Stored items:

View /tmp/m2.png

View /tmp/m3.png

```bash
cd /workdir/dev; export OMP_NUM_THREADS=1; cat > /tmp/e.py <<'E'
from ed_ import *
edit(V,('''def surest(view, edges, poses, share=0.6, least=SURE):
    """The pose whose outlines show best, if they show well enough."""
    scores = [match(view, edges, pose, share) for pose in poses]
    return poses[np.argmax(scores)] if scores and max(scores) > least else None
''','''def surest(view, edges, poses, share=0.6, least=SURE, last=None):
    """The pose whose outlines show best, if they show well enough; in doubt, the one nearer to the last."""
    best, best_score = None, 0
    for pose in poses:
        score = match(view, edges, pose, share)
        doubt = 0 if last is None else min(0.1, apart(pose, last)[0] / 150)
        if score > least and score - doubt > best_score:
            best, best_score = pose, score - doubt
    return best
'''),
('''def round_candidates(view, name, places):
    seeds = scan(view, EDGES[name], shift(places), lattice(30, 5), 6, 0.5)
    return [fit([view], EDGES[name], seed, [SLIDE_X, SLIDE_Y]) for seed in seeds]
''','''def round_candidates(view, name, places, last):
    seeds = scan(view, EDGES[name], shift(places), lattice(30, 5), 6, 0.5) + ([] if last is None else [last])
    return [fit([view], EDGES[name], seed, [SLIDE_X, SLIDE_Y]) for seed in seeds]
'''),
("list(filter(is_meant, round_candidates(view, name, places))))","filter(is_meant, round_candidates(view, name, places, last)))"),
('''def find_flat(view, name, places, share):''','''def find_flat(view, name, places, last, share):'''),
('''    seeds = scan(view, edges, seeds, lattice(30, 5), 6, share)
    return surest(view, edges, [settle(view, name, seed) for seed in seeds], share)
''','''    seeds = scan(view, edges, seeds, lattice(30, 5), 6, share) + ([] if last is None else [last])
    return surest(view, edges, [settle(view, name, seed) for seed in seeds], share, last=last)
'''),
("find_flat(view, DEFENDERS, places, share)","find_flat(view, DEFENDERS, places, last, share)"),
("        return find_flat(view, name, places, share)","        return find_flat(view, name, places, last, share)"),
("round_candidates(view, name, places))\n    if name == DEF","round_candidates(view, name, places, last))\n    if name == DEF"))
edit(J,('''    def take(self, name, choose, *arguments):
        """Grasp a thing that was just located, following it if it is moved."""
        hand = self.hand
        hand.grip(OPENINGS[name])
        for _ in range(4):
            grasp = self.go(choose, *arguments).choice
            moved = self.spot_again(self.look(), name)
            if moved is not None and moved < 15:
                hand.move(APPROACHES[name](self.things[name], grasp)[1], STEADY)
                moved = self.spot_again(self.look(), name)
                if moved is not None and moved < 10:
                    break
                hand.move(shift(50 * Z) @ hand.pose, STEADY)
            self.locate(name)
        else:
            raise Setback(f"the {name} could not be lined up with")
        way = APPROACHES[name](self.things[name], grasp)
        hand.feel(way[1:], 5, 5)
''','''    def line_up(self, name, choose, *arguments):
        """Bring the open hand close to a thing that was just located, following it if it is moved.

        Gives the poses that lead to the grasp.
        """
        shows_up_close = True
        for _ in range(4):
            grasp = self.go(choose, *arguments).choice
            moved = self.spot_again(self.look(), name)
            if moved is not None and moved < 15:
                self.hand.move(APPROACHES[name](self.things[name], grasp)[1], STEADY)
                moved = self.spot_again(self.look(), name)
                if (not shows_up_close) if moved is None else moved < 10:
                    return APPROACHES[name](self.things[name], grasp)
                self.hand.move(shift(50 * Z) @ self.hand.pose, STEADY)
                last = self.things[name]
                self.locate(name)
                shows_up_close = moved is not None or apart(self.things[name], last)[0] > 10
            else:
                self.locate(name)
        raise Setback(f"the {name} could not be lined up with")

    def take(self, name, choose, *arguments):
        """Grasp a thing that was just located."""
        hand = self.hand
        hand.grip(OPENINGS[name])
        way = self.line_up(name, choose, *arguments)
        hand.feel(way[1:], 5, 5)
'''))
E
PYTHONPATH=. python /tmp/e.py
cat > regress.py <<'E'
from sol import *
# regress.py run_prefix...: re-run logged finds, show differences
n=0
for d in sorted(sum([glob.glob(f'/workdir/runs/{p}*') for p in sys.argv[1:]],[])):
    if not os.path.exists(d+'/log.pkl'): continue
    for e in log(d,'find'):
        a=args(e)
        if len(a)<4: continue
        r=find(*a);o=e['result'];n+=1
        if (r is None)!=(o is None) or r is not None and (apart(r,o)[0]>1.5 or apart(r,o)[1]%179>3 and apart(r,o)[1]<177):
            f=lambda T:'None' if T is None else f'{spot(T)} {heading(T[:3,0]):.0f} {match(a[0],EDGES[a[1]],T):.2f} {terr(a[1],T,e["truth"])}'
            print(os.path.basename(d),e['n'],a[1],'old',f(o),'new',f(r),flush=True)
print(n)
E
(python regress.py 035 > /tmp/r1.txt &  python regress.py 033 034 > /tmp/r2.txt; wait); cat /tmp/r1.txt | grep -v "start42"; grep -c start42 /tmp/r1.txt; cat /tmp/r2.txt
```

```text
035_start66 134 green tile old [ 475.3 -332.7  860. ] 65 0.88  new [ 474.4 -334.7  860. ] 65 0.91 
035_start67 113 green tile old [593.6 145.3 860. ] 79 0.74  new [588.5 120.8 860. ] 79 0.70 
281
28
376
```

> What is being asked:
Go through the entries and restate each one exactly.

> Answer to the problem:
View /tmp/m2.png

View /tmp/m3.png

```bash
cd /workdir/dev; export OMP_NUM_THREADS=1; cat > /tmp/e.py <<'E'
from ed_ import *
edit(V,('''def surest(view, edges, poses, share=0.6, least=SURE):
    """The pose whose outlines show best, if they show well enough."""
    scores = [match(view, edges, pose, share) for pose in poses]
    return poses[np.argmax(scores)] if scores and max(scores) > least else None
''','''def surest(view, edges, poses, share=0.6, least=SURE, last=None):
    """The pose whose outlines show best, if they show well enough; in doubt, the one nearer to the last."""
    best, best_score = None, 0
    for pose in poses:
        score = match(view, edges, pose, share)
        doubt = 0 if last is None else min(0.1, apart(pose, last)[0] / 150)
        if score > least and score - doubt > best_score:
            best, best_score = pose, score - doubt
    return best
'''),
('''def round_candidates(view, name, places):
    seeds = scan(view, EDGES[name], shift(places), lattice(30, 5), 6, 0.5)
    return [fit([view], EDGES[name], seed, [SLIDE_X, SLIDE_Y]) for seed in seeds]
''','''def round_candidates(view, name, places, last):
    seeds = scan(view, EDGES[name], shift(places), lattice(30, 5), 6, 0.5) + ([] if last is None else [last])
    return [fit([view], EDGES[name], seed, [SLIDE_X, SLIDE_Y]) for seed in seeds]
'''),
("list(filter(is_meant, round_candidates(view, name, places))))","filter(is_meant, round_candidates(view, name, places, last)))"),
('''def find_flat(view, name, places, share):''','''def find_flat(view, name, places, last, share):'''),
('''    seeds = scan(view, edges, seeds, lattice(30, 5), 6, share)
    return surest(view, edges, [settle(view, name, seed) for seed in seeds], share)
''','''    seeds = scan(view, edges, seeds, lattice(30, 5), 6, share) + ([] if last is None else [last])
    return surest(view, edges, [settle(view, name, seed) for seed in seeds], share, last=last)
'''),
("find_flat(view, DEFENDERS, places, share)","find_flat(view, DEFENDERS, places, last, share)"),
("        return find_flat(view, name, places, share)","        return find_flat(view, name, places, last, share)"),
("round_candidates(view, name, places))\n    if name == DEF","round_candidates(view, name, places, last))\n    if name == DEF"))
edit(J,('''    def take(self, name, choose, *arguments):
        """Grasp a thing that was just located, following it if it is moved."""
        hand = self.hand
        hand.grip(OPENINGS[name])
        for _ in range(4):
            grasp = self.go(choose, *arguments).choice
            moved = self.spot_again(self.look(), name)
            if moved is not None and moved < 15:
                hand.move(APPROACHES[name](self.things[name], grasp)[1], STEADY)
                moved = self.spot_again(self.look(), name)
                if moved is not None and moved < 10:
                    break
                hand.move(shift(50 * Z) @ hand.pose, STEADY)
            self.locate(name)
        else:
            raise Setback(f"the {name} could not be lined up with")
        way = APPROACHES[name](self.things[name], grasp)
        hand.feel(way[1:], 5, 5)
''','''    def line_up(self, name, choose, *arguments):
        """Bring the open hand close to a thing that was just located, following it if it is moved.

        Gives the poses that lead to the grasp.
        """
        shows_up_close = True
        for _ in range(4):
            grasp = self.go(choose, *arguments).choice
            moved = self.spot_again(self.look(), name)
            if moved is not None and moved < 15:
                self.hand.move(APPROACHES[name](self.things[name], grasp)[1], STEADY)
                moved = self.spot_again(self.look(), name)
                if (not shows_up_close) if moved is None else moved < 10:
                    return APPROACHES[name](self.things[name], grasp)
                self.hand.move(shift(50 * Z) @ self.hand.pose, STEADY)
                last = self.things[name]
                self.locate(name)
                shows_up_close = moved is not None or apart(self.things[name], last)[0] > 10
            else:
                self.locate(name)
        raise Setback(f"the {name} could not be lined up with")

    def take(self, name, choose, *arguments):
        """Grasp a thing that was just located."""
        hand = self.hand
        hand.grip(OPENINGS[name])
        way = self.line_up(name, choose, *arguments)
        hand.feel(way[1:], 5, 5)
'''))
E
PYTHONPATH=. python /tmp/e.py
cat > regress.py <<'E'
from sol import *
# regress.py run_prefix...: re-run logged finds, show differences
n=0
for d in sorted(sum([glob.glob(f'/workdir/runs/{p}*') for p in sys.argv[1:]],[])):
    if not os.path.exists(d+'/log.pkl'): continue
    for e in log(d,'find'):
        a=args(e)
        if len(a)<4: continue
        r=find(*a);o=e['result'];n+=1
        if (r is None)!=(o is None) or r is not None and (apart(r,o)[0]>1.5 or apart(r,o)[1]%179>3 and apart(r,o)[1]<177):
            f=lambda T:'None' if T is None else f'{spot(T)} {heading(T[:3,0]):.0f} {match(a[0],EDGES[a[1]],T):.2f} {terr(a[1],T,e["truth"])}'
            print(os.path.basename(d),e['n'],a[1],'old',f(o),'new',f(r),flush=True)
print(n)
E
(python regress.py 035 > /tmp/r1.txt &  python regress.py 033 034 > /tmp/r2.txt; wait); cat /tmp/r1.txt | grep -v "start42"; grep -c start42 /tmp/r1.txt; cat /tmp/r2.txt
```

```text
035_start66 134 green tile old [ 475.3 -332.7  860. ] 65 0.88  new [ 474.4 -334.7  860. ] 65 0.91 
035_start67 113 green tile old [593.6 145.3 860. ] 79 0.74  new [588.5 120.8 860. ] 79 0.70 
281
28
376
```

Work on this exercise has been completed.